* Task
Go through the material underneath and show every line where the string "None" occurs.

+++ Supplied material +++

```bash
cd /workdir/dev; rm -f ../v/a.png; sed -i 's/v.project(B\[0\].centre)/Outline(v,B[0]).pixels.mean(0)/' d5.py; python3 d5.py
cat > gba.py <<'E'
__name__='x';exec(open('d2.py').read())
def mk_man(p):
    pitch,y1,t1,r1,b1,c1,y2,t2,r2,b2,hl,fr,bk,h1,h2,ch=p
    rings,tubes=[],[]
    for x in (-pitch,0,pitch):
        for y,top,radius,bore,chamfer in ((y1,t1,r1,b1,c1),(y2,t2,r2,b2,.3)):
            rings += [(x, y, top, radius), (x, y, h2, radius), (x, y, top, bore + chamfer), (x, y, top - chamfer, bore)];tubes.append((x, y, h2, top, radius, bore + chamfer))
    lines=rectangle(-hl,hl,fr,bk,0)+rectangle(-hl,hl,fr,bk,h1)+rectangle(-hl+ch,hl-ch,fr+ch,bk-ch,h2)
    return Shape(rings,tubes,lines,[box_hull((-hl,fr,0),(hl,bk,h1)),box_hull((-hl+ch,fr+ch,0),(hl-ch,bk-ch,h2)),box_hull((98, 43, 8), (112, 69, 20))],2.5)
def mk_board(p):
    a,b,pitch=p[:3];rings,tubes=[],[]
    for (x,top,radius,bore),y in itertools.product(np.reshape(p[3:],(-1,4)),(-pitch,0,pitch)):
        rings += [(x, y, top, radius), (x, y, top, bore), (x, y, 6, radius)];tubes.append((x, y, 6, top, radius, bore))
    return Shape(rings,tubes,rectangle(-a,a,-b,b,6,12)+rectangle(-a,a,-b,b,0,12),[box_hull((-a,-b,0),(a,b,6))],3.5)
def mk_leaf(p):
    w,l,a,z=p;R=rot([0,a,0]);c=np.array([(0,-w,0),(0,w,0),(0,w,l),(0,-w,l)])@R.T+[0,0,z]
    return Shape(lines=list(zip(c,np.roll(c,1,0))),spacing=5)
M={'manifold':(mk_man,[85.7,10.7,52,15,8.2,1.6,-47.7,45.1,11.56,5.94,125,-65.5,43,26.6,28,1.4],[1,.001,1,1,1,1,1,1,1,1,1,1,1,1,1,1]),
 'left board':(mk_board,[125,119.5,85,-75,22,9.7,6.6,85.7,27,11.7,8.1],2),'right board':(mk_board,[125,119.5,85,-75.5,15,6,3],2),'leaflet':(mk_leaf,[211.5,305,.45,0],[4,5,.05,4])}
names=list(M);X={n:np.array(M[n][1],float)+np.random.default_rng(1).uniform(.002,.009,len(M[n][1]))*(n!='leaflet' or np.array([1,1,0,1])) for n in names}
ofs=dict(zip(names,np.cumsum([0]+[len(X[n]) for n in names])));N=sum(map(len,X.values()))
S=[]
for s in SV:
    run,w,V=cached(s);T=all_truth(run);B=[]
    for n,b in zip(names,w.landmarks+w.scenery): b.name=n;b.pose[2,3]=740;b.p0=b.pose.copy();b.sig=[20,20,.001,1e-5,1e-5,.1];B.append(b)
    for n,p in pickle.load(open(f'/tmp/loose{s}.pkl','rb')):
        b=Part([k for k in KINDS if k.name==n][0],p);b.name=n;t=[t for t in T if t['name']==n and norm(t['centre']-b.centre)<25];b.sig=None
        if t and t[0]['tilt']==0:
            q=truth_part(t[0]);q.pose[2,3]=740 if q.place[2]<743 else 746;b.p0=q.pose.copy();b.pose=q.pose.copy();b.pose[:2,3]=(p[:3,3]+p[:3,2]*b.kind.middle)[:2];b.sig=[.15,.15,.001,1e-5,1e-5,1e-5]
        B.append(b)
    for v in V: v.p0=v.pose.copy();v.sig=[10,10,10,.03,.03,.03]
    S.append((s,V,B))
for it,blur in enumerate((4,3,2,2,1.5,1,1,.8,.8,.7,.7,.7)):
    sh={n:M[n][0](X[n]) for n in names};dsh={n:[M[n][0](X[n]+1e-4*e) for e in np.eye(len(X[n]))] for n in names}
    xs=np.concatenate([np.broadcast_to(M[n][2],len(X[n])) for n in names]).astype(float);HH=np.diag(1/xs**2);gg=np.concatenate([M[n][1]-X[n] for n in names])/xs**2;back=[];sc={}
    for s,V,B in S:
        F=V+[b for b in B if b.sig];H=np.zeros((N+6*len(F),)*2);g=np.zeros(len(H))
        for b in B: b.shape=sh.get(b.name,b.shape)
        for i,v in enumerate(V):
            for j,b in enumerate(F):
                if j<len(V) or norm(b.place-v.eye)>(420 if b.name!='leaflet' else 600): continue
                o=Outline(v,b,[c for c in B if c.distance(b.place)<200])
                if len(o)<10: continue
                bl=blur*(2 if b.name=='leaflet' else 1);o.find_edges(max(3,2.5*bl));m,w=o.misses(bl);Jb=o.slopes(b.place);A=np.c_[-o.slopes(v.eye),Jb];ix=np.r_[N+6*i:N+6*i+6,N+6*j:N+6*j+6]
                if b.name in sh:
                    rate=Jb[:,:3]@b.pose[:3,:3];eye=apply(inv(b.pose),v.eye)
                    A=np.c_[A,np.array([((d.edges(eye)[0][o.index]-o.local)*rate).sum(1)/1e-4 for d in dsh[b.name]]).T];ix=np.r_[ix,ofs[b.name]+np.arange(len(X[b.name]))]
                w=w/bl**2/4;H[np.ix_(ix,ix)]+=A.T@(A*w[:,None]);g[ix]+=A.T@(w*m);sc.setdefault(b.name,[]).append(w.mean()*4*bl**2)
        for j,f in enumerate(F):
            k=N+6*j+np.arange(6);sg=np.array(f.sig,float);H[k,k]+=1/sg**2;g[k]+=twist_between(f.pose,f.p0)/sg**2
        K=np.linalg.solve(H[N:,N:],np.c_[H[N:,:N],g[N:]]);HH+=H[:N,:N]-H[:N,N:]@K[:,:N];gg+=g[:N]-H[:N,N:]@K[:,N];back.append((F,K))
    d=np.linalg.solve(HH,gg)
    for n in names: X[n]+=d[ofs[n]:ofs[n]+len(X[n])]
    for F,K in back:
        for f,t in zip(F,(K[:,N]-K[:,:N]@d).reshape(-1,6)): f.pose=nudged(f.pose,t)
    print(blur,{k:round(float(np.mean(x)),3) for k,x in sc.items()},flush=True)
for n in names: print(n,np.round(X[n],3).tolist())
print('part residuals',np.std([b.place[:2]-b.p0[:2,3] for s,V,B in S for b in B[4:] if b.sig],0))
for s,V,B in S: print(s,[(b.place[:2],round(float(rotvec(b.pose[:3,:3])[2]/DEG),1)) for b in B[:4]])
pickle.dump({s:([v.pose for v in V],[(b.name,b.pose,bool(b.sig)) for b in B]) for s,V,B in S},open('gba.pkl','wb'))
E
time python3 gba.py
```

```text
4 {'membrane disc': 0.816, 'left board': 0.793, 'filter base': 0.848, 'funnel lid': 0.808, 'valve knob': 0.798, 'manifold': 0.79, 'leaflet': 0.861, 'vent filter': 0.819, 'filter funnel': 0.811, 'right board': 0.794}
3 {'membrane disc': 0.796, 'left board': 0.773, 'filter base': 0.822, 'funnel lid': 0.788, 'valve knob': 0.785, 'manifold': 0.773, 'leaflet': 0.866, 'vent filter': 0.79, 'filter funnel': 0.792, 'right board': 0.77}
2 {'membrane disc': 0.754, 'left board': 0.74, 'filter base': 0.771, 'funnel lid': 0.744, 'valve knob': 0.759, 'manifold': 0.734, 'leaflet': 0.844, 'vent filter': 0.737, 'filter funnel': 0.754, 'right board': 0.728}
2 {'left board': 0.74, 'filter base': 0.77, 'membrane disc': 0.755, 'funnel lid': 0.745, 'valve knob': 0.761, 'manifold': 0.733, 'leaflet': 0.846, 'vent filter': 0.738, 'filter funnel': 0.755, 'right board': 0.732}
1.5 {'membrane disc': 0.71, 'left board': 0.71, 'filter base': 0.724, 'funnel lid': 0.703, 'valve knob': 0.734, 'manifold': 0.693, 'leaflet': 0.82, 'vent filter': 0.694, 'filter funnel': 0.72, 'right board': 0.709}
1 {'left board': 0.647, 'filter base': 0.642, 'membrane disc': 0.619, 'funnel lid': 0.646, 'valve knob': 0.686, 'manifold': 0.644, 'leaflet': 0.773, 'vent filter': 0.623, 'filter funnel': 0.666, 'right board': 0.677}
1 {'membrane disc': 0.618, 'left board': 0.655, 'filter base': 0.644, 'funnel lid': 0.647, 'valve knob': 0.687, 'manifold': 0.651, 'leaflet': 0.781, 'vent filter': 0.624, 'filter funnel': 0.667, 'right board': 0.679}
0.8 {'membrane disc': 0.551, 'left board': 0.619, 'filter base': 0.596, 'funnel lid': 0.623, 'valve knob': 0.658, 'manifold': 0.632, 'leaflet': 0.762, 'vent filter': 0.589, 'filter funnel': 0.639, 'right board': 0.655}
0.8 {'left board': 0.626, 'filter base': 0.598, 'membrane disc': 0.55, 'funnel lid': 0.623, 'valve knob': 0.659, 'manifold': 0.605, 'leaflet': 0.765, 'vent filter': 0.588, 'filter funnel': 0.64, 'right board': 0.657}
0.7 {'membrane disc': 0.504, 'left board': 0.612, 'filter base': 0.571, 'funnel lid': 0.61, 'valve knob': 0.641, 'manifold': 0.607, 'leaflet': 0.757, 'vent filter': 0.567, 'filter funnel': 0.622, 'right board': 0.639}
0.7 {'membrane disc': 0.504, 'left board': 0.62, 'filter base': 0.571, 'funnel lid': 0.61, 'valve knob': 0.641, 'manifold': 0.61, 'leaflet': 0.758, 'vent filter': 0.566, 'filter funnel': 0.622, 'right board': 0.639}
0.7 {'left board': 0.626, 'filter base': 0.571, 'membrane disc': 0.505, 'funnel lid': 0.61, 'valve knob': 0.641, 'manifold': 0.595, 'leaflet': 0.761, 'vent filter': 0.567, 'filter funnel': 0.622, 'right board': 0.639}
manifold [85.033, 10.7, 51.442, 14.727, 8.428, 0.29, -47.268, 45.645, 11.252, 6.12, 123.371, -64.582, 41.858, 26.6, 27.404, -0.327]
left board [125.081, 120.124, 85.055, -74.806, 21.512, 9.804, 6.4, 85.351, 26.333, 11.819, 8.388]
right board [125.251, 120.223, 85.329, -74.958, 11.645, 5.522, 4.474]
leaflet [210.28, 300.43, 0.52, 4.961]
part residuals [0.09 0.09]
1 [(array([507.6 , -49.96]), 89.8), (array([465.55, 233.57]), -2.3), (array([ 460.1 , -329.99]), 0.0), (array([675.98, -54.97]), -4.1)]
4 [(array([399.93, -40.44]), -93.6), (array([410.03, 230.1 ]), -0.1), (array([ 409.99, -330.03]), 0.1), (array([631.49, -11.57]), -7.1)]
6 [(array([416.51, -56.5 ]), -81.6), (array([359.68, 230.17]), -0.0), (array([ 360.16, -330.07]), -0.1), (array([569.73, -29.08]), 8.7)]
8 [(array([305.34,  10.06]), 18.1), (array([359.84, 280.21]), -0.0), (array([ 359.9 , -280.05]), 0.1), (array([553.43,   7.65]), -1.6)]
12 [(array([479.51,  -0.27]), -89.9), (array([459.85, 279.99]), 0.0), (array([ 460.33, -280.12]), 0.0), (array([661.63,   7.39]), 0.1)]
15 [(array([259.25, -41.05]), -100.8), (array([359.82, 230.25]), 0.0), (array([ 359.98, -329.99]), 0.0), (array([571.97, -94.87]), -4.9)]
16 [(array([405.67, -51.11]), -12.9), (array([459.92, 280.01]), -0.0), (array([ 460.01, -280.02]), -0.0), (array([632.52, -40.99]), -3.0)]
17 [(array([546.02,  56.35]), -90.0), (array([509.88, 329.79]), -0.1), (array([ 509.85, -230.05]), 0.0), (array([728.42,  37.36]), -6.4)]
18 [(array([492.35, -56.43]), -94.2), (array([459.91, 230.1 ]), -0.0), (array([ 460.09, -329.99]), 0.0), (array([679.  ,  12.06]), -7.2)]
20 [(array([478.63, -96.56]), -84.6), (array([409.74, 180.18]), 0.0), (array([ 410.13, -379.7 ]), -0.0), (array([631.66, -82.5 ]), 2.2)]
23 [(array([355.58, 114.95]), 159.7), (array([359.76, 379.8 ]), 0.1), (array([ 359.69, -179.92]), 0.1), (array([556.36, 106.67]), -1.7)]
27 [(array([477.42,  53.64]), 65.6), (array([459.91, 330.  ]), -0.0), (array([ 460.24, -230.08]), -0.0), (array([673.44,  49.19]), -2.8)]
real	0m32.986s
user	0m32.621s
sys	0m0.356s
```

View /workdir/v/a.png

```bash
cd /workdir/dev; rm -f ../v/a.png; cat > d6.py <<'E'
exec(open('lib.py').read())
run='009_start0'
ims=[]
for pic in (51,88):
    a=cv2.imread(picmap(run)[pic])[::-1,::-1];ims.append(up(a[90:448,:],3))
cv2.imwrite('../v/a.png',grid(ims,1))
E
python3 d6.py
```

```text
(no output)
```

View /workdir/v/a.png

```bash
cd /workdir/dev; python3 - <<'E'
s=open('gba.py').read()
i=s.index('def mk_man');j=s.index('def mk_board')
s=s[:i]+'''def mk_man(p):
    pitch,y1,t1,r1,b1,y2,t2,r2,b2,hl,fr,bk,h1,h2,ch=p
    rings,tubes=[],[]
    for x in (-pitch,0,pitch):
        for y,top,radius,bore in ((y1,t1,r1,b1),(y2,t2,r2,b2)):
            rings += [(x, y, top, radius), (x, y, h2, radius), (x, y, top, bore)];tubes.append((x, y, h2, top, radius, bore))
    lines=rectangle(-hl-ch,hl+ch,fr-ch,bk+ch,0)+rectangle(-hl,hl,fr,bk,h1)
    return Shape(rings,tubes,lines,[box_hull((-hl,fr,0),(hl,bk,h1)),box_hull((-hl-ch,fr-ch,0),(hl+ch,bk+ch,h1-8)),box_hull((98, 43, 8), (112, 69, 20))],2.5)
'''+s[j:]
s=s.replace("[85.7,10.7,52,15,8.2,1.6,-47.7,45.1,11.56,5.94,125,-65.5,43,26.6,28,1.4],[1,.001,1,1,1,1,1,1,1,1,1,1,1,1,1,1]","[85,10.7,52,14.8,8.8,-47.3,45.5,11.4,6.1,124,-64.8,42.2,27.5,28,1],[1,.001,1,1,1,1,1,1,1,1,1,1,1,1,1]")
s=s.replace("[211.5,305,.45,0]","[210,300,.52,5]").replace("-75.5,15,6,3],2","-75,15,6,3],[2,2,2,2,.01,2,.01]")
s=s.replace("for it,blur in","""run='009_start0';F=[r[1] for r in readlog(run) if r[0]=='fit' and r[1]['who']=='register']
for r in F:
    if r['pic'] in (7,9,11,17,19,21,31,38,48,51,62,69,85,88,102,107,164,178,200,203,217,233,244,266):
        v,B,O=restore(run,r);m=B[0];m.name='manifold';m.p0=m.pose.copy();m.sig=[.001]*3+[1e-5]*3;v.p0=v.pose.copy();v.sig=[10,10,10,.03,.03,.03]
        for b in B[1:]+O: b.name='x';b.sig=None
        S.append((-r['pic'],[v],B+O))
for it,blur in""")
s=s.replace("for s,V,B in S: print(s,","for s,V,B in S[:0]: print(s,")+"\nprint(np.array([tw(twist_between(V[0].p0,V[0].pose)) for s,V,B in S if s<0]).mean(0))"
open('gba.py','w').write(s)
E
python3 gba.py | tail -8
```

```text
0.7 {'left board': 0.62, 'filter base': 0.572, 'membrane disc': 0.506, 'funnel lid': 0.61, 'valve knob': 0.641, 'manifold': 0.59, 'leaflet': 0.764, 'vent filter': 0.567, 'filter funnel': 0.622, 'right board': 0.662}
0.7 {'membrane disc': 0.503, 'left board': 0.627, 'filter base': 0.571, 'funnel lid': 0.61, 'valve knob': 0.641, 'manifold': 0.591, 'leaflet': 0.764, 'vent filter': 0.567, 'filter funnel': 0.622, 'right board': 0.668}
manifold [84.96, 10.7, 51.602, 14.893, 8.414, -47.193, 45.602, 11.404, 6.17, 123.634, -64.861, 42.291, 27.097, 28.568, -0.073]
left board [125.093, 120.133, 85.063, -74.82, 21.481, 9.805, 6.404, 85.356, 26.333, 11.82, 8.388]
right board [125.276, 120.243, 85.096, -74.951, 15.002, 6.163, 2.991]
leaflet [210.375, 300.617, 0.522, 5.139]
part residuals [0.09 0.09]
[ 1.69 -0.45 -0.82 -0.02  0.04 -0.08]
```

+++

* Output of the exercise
        b=Part([k for k in KINDS if k.name==n][0],p);b.name=n;t=[t for t in T if t['name']==n and norm(t['centre']-b.centre)<25];b.sig=None
                w=w/bl**2/4;H[np.ix_(ix,ix)]+=A.T@(A*w[:,None]);g[ix]+=A.T@(w*m);sc.setdefault(b.name,[]).append(w.mean()*4*bl**2)
        for b in B[1:]+O: b.name='x';b.sig=None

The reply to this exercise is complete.